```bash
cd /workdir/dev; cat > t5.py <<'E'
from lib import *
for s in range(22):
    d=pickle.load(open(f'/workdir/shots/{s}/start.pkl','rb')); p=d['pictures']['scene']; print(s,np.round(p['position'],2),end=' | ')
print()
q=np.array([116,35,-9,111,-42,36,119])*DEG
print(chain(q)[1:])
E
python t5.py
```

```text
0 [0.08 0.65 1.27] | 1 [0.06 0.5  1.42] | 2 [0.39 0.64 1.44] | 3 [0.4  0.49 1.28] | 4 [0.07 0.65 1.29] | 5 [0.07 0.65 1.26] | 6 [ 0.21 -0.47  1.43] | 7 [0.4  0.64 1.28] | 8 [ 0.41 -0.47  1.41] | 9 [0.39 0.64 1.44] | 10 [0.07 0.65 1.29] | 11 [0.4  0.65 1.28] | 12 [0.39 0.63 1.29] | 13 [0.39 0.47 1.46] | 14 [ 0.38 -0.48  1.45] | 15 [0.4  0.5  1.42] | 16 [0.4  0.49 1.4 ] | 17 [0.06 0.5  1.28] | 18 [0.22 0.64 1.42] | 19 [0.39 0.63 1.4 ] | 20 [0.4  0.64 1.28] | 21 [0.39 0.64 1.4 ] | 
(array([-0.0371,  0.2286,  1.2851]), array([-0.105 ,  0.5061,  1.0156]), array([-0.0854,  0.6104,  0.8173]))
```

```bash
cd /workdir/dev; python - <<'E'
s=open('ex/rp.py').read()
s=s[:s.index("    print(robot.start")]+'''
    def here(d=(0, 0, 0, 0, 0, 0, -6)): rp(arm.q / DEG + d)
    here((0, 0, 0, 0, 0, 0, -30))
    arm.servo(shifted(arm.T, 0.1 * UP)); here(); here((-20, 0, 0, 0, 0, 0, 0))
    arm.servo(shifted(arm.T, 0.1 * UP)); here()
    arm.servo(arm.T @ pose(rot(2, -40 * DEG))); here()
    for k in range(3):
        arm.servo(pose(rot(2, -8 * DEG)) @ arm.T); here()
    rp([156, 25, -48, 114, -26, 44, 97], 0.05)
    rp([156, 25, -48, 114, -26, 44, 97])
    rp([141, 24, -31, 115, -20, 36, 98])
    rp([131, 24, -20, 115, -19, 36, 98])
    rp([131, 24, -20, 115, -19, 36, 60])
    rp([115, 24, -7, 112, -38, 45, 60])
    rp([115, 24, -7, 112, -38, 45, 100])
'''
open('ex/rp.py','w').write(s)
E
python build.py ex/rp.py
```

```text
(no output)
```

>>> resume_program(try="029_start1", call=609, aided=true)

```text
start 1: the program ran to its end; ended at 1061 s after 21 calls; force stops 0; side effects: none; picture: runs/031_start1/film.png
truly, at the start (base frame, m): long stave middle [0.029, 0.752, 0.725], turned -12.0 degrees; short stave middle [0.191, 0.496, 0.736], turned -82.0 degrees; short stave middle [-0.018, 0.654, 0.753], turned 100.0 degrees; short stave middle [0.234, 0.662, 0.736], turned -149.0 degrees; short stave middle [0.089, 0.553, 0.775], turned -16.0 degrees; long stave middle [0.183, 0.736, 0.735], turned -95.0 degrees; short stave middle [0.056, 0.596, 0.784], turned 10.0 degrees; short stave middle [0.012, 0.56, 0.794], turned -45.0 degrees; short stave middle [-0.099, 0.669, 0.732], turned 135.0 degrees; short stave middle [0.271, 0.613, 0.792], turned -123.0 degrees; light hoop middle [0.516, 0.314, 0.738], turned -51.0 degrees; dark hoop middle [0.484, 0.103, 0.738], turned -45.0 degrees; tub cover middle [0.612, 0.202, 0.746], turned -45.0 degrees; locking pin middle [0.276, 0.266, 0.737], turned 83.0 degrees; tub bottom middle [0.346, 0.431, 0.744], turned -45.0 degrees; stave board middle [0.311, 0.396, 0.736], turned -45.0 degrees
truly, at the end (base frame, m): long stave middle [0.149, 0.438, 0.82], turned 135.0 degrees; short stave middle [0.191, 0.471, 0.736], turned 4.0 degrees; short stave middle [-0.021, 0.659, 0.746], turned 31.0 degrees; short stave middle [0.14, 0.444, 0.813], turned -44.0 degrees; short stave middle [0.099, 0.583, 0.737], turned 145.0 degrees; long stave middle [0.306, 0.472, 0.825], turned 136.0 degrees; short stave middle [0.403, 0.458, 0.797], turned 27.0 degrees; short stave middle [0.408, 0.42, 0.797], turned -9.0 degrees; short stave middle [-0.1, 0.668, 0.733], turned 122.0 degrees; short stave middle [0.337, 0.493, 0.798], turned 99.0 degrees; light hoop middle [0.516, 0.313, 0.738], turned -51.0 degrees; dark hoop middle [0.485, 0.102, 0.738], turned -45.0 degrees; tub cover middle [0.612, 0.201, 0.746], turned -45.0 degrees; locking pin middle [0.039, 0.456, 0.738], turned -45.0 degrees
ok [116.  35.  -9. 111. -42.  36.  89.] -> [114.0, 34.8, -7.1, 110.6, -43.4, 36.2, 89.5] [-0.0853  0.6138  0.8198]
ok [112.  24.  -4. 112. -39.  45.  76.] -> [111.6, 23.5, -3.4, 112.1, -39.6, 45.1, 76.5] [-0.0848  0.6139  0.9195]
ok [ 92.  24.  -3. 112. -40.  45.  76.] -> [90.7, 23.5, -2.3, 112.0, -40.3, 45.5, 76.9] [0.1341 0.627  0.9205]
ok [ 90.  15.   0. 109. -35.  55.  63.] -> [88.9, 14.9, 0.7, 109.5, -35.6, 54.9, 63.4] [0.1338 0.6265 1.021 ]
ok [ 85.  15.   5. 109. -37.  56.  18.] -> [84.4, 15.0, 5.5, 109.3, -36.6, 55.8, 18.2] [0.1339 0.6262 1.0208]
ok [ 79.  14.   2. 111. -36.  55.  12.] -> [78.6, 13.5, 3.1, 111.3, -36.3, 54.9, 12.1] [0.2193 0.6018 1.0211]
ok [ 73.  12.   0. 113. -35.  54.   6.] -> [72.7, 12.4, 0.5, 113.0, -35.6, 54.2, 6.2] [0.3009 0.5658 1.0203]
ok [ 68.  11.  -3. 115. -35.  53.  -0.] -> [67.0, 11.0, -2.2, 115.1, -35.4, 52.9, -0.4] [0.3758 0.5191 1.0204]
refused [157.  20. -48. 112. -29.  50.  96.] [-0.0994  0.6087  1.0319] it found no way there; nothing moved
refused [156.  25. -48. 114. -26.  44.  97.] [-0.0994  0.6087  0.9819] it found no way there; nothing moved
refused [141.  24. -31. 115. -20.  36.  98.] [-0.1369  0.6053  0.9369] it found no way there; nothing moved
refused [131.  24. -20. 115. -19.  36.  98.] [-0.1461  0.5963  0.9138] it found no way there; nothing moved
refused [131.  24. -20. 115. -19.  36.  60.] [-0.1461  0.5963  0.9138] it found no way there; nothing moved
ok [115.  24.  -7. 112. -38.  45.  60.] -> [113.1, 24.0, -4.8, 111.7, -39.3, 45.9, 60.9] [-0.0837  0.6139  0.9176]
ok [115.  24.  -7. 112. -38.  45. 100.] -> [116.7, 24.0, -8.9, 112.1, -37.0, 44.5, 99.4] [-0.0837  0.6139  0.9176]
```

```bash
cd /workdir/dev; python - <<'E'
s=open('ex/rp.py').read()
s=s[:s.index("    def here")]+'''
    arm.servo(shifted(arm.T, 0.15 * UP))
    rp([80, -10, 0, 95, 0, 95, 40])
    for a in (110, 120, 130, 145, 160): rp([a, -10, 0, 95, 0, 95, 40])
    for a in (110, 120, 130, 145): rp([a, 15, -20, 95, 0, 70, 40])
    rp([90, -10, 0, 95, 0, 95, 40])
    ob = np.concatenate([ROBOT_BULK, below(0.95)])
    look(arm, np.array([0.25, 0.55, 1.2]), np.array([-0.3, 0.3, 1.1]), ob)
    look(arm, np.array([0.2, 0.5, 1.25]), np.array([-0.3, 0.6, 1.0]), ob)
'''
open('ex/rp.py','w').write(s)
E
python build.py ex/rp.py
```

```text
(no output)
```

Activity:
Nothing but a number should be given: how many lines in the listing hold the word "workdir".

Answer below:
4